Also, growth is a skill, and comes in two varieties, bell curve and flat.
A bell curve growth is one where a character grows faster the longer they live. The flip side to this for a story is that, often, a character doesn't grow too quickly to start with. So for example, farmer boy Tom needs to learn how to swing a sword. He spends several IRL months learning and perfecting sword swinging. In a magical setting, this probably isn't too phenomenal in terms of power growth in comparison to, say, becoming a master wizard and blowing up towns, or a super ninja who can turn totes invisible while wearing orange.
However, once Tom has all the basics down, he quickly learns other, demonstrable stronger techniques, faster. This usually goes under the premise that one learns how to learn faster by learning the basics of learning. As well, Tom can now likely find his way to powerful artifacts to help amplify his basic power, like a fire sword, or a lightning sword, or a sword that makes dead grandparents appear to their enemies to tell them how bad they're being today. Obviously Tom's power curve has suddenly sped up, this might all happen in the course of a couple months instead of the several it took to make Tom a competent fighter. Welcome to the Bell Curve: The stronger you are, the faster you grow, because it enables you to grow faster.
Naturally Bell Curves are better in stories with a definite ending, like rescuing the princess from a tall tower that is being guarded by a dragon. In literature and film you most often see Bell Curves in Coming of Age type stories.

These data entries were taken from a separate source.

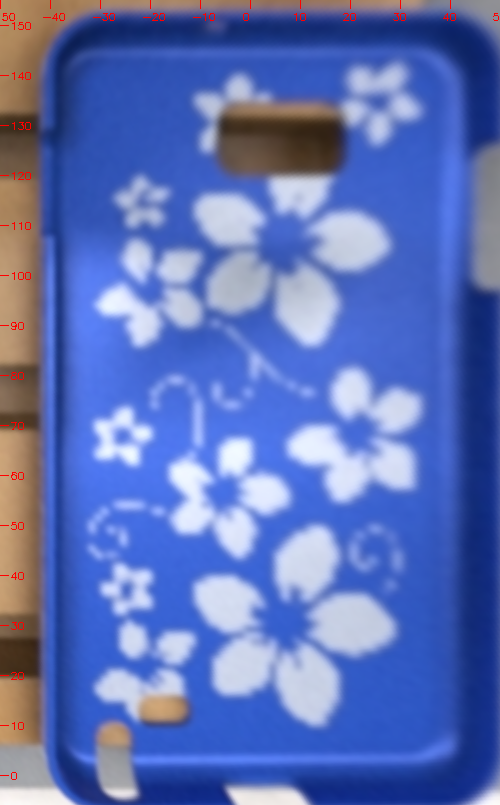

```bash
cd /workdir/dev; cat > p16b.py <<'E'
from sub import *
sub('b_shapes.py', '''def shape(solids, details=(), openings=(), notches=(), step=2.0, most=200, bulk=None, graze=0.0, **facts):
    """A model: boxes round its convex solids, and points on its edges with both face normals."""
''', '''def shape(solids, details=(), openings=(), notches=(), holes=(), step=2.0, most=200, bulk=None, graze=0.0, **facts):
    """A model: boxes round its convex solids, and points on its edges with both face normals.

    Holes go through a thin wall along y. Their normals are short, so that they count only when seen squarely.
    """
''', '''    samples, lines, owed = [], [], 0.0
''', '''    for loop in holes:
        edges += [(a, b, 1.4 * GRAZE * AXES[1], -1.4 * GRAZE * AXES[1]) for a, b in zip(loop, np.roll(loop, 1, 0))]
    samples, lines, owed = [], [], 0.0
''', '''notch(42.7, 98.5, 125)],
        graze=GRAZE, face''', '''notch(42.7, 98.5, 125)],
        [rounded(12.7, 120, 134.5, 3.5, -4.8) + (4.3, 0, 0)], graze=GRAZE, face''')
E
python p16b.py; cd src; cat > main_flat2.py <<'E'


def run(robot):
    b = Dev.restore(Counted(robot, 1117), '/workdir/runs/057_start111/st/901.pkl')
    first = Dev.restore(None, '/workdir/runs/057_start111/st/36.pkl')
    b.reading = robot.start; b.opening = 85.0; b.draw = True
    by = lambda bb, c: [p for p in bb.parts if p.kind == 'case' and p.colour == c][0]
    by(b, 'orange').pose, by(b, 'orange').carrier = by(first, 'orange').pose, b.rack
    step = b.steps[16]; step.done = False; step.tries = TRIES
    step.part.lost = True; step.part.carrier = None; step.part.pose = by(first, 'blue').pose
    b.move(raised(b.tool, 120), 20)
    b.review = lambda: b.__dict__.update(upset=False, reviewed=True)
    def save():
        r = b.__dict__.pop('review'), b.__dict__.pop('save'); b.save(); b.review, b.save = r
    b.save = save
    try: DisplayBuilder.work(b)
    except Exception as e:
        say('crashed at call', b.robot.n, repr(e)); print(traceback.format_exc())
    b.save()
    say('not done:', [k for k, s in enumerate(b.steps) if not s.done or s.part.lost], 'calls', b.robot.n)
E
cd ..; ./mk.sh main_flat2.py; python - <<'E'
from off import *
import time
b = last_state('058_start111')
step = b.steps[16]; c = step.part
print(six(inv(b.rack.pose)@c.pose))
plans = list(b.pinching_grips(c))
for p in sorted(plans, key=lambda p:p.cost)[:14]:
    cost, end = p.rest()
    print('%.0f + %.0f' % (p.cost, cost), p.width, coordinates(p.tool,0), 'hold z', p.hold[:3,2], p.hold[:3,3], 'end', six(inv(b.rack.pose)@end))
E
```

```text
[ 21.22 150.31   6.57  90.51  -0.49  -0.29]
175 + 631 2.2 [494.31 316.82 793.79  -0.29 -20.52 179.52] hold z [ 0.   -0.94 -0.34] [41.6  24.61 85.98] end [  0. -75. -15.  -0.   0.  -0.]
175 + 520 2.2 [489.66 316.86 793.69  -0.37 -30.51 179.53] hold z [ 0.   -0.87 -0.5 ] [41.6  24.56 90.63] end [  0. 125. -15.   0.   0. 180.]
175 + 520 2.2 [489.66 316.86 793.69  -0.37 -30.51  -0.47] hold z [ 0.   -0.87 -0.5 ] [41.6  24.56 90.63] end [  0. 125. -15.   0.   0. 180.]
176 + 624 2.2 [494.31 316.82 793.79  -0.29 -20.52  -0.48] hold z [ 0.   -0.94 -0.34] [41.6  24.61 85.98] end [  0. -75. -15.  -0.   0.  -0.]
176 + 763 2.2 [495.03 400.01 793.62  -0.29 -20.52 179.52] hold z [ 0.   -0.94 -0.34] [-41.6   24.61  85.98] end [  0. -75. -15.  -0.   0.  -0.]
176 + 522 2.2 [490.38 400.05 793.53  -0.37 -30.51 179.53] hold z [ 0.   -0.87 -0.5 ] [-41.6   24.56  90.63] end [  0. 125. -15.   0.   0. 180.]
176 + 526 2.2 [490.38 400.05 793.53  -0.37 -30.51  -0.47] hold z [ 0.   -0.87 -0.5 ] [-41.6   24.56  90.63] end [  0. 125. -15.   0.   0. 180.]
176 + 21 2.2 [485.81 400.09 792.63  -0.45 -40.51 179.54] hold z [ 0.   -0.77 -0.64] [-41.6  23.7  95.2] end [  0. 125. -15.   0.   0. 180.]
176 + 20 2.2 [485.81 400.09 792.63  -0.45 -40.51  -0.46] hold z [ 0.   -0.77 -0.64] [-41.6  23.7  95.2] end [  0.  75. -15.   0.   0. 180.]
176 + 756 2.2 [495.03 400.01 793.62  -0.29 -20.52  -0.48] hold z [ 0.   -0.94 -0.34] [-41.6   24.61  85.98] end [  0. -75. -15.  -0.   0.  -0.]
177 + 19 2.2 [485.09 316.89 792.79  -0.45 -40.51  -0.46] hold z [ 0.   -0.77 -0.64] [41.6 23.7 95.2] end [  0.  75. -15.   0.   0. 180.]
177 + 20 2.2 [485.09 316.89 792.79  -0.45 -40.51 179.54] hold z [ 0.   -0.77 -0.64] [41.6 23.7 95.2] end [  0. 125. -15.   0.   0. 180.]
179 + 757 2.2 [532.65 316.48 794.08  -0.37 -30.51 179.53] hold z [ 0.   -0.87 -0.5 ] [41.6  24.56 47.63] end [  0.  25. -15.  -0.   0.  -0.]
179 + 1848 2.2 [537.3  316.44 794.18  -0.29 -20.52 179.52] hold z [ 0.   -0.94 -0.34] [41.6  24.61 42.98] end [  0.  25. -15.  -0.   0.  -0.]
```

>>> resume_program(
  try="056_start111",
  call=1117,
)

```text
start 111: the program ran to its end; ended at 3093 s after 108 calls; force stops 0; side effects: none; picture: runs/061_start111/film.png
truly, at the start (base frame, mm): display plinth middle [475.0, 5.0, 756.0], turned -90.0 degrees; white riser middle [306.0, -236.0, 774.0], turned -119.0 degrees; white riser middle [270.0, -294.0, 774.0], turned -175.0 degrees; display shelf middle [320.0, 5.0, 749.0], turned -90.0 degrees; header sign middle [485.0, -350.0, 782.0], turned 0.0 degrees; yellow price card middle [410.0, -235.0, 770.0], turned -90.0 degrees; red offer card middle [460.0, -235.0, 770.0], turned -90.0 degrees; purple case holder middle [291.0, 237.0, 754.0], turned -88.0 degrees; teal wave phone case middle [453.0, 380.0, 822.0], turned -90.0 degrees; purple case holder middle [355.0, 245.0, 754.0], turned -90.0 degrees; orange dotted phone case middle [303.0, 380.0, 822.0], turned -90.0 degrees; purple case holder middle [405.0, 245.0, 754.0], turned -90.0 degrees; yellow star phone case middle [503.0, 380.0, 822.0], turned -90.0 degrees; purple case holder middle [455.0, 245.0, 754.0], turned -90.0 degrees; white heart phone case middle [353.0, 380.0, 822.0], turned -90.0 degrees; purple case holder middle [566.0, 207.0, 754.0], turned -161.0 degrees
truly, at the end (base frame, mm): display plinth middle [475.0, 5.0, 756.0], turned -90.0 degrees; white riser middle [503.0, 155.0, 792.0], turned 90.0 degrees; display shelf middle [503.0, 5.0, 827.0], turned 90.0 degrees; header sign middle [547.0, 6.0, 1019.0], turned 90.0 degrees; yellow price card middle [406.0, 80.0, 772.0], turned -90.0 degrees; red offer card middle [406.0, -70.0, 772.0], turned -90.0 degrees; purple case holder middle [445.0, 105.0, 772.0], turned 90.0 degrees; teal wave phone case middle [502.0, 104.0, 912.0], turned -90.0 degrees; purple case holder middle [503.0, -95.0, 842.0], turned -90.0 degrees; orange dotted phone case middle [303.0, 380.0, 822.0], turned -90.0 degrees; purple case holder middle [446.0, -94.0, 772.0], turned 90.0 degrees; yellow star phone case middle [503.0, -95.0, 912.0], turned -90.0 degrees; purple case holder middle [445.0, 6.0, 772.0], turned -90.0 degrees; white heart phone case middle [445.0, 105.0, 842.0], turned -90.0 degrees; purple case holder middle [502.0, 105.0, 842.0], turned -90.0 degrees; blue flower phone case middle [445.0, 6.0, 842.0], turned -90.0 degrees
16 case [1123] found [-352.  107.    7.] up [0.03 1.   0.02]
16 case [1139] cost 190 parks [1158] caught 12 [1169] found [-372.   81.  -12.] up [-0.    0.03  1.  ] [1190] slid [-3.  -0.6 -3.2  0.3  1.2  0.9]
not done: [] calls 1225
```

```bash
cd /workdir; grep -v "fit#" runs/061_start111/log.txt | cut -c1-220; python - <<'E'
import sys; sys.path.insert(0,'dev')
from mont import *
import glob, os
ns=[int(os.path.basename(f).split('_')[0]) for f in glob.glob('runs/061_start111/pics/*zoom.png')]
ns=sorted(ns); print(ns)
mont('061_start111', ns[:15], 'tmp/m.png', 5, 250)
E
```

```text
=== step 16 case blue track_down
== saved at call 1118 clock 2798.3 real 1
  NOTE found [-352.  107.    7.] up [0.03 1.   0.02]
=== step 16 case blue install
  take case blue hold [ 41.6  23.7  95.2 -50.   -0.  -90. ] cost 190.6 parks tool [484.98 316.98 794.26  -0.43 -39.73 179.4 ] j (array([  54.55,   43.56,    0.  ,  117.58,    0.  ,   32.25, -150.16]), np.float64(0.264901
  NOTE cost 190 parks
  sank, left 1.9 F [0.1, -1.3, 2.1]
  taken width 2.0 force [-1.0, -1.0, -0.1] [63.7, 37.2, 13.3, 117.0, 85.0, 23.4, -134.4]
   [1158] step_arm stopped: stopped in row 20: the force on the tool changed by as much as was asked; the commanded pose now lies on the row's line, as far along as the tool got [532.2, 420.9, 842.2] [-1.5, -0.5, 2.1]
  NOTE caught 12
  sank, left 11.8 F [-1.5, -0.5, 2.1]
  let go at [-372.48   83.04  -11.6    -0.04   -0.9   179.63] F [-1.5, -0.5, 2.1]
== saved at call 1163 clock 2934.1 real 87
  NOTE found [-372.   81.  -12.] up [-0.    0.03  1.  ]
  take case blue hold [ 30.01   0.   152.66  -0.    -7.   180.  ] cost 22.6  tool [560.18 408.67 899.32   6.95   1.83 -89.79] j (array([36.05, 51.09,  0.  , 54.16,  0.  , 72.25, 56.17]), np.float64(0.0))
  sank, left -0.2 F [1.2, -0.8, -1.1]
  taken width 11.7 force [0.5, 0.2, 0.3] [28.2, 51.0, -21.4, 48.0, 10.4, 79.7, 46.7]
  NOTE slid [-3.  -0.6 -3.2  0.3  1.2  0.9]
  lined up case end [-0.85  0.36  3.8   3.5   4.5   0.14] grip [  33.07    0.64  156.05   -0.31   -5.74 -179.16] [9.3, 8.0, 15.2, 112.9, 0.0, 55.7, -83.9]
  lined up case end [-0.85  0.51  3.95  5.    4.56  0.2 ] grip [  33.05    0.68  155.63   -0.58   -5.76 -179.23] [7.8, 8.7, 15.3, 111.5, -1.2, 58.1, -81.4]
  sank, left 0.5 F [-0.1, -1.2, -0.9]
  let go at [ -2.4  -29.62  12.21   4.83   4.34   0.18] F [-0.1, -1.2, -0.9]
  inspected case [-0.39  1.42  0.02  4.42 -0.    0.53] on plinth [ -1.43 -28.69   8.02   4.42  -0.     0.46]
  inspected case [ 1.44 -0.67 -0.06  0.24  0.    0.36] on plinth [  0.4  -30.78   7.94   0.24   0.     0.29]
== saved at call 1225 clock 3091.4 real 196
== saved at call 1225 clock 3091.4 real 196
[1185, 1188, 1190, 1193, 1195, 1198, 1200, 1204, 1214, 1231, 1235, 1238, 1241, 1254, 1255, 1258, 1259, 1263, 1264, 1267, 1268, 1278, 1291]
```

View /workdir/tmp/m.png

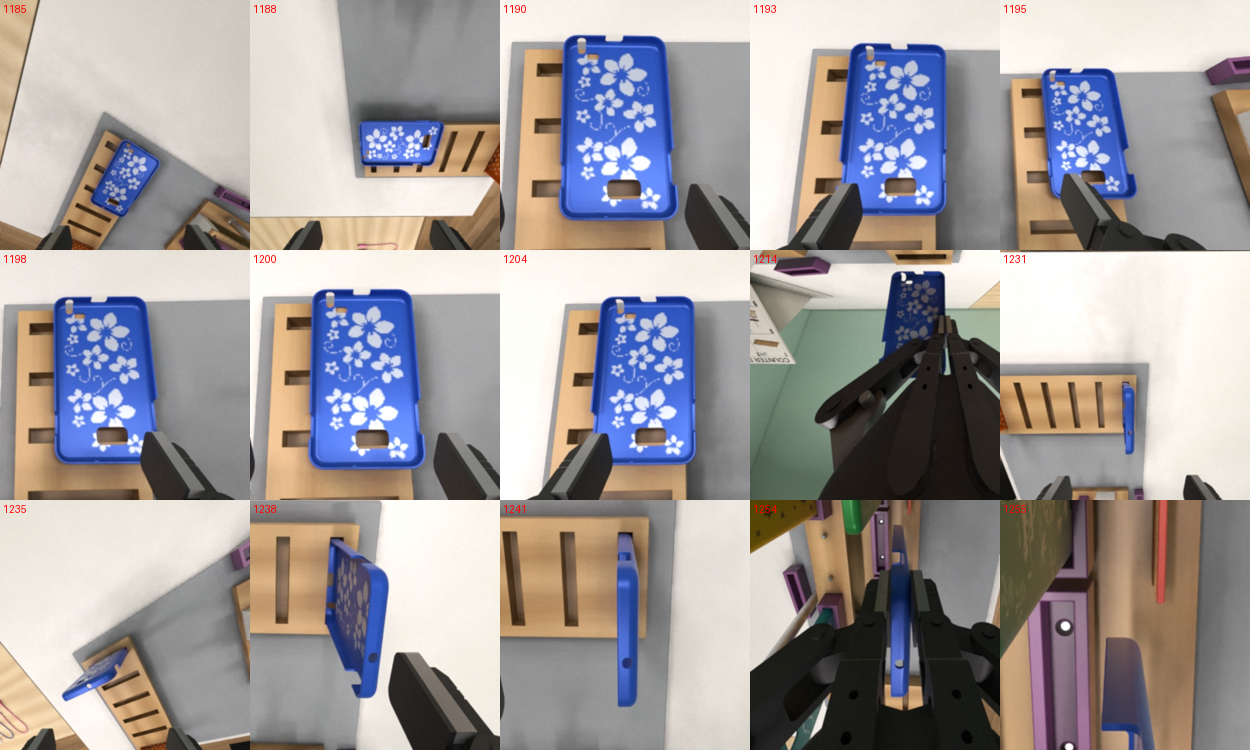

A flat growth rate is exactly how it sounds and is easily the most manageable: Every "level" a character has they gain 10 points in X skill or stat. It always grows at this rate, there is nothing dynamic to a flat growth rate. However, that being said, it's very easy to manage and apply said growth rate to the antagonists of the protagonist as well. If the protagonist gains 10 "strength", then maybe the antagonist gains 10 "magic". Bell Curve can also do this but it can be harder to logically map it in comparison to flat.
Just remember: Antagonists should grow, too. If the heroes are suddenly capable of punching out Cthulhu, then the Antagonists should thusly now be capable of punching out their God. The only thing that should remain consistent at its own power level is the setting itself: If you're in modern day New York as a super hero, and you keep growing in power, the amount of collateral damage you could incidentally do to New York would grow with each step you grow. The only difference is that the villains just don't care about such things and will happily murder four million people if it means taking over the rest of New York. Growth in a super hero sense, when handled properly, merely means upping the ante. Where it gets silly is stuff like Superman sneezing destroying a dozen solar systems. (Yes, this happened.) Aside from that, go wild.